Photo by Joe Clark for EPA’s Documerica, via Library of Congress.
Springwells was aptly named. Situated along the Rogue River just southwest of Detroit’s city limits, the farming community operated around plenty of marshes. Few would peg it as prime real estate for one of the world’s most influential factories, but Henry Ford had a vision, one that he turned into reality 100 years ago with the River Rouge complex.
It wasn’t just the marshlands and pastures prone to flooding that led others to scoff at Ford’s idea. The Rouge River was wide but shallow, unsuitable for all but the smallest boats. And besides, Ford already had more capacity to build Model Ts than most observers figured he needed at his Highland Park assembly plant and at various other assembly plants distributed around the world.
But Ford, who in the mid-Teens still depended on others, such as the Dodge brothers, to supply him with castings as large as engine blocks, aimed to bring every aspect of producing an automobile together in one location.
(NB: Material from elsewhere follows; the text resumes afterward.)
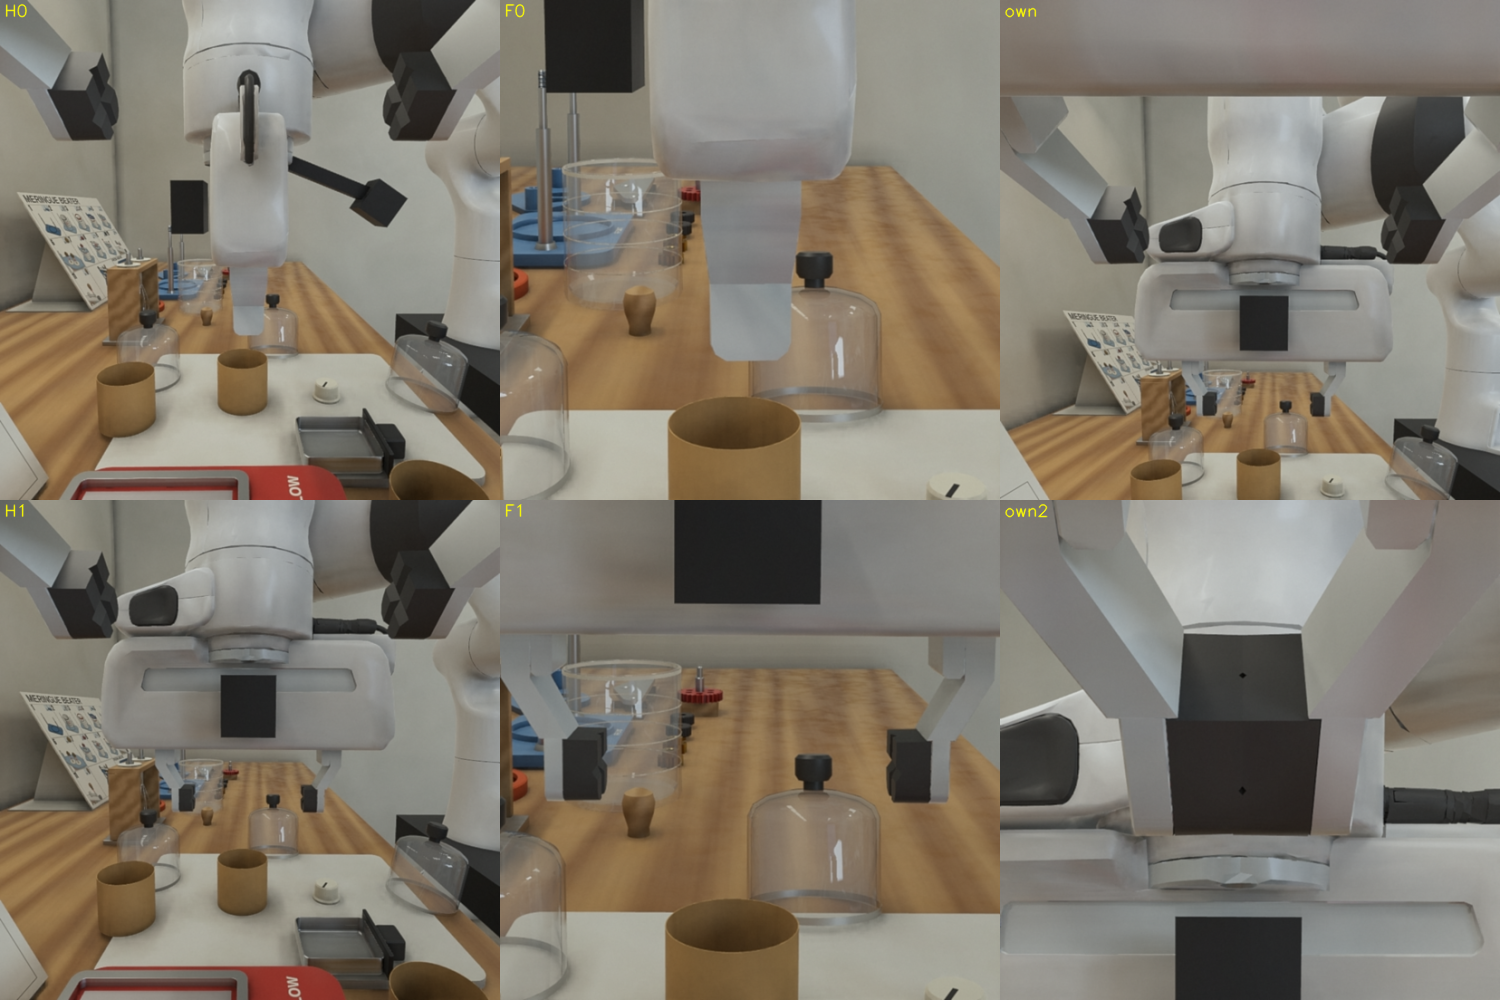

It wasn’t a new concept: As Joseph Cabadas wrote in his book, River Rouge: Ford’s Industrial Colossus, GM’s manufacturing centers in Flint and Lansing arguably incorporated vertical integration well before Ford thought to implement it. Ford, however, wasn’t far behind, with all aspects of Model T assembly under one roof already, and he was, in fact, looking to expand on the Highland Park plant. So, in July 1915, he settled on Springwells, bought several hundred acres of farmland, and called on Albert Kahn to design a foundry for the site.
Hundreds of thousands of pilings driven 60 feet into the ground supported the blast furnaces. Dredging crews dramatically reshaped the river and its tributaries. Rail lines extended to the site like creeping vines. According to the Michigan State University Library, production began at the site on January 4, 1918, but according to Cabadas, the blast furnaces were still under construction in mid-January when Ford agreed to build 100 antisubmarine boats for the Navy.
While World War I ended before Ford could complete the contract, the Rouge plant still turned out 60 of the boats, making them the first vehicles built at River Rouge. Ford followed in 1919 with Fordson tractors and Model T parts that would be sent to Highland Park for final assembly.
Not until 1927, with the introduction of the Model A, did a Ford automobile roll off an assembly line at the Rouge complex. Even then, and even with thousands of tons of coal, iron ore, limestone, and other raw materials flowing into the complex, Ford didn’t fully realize his goal of complete self-sufficiency.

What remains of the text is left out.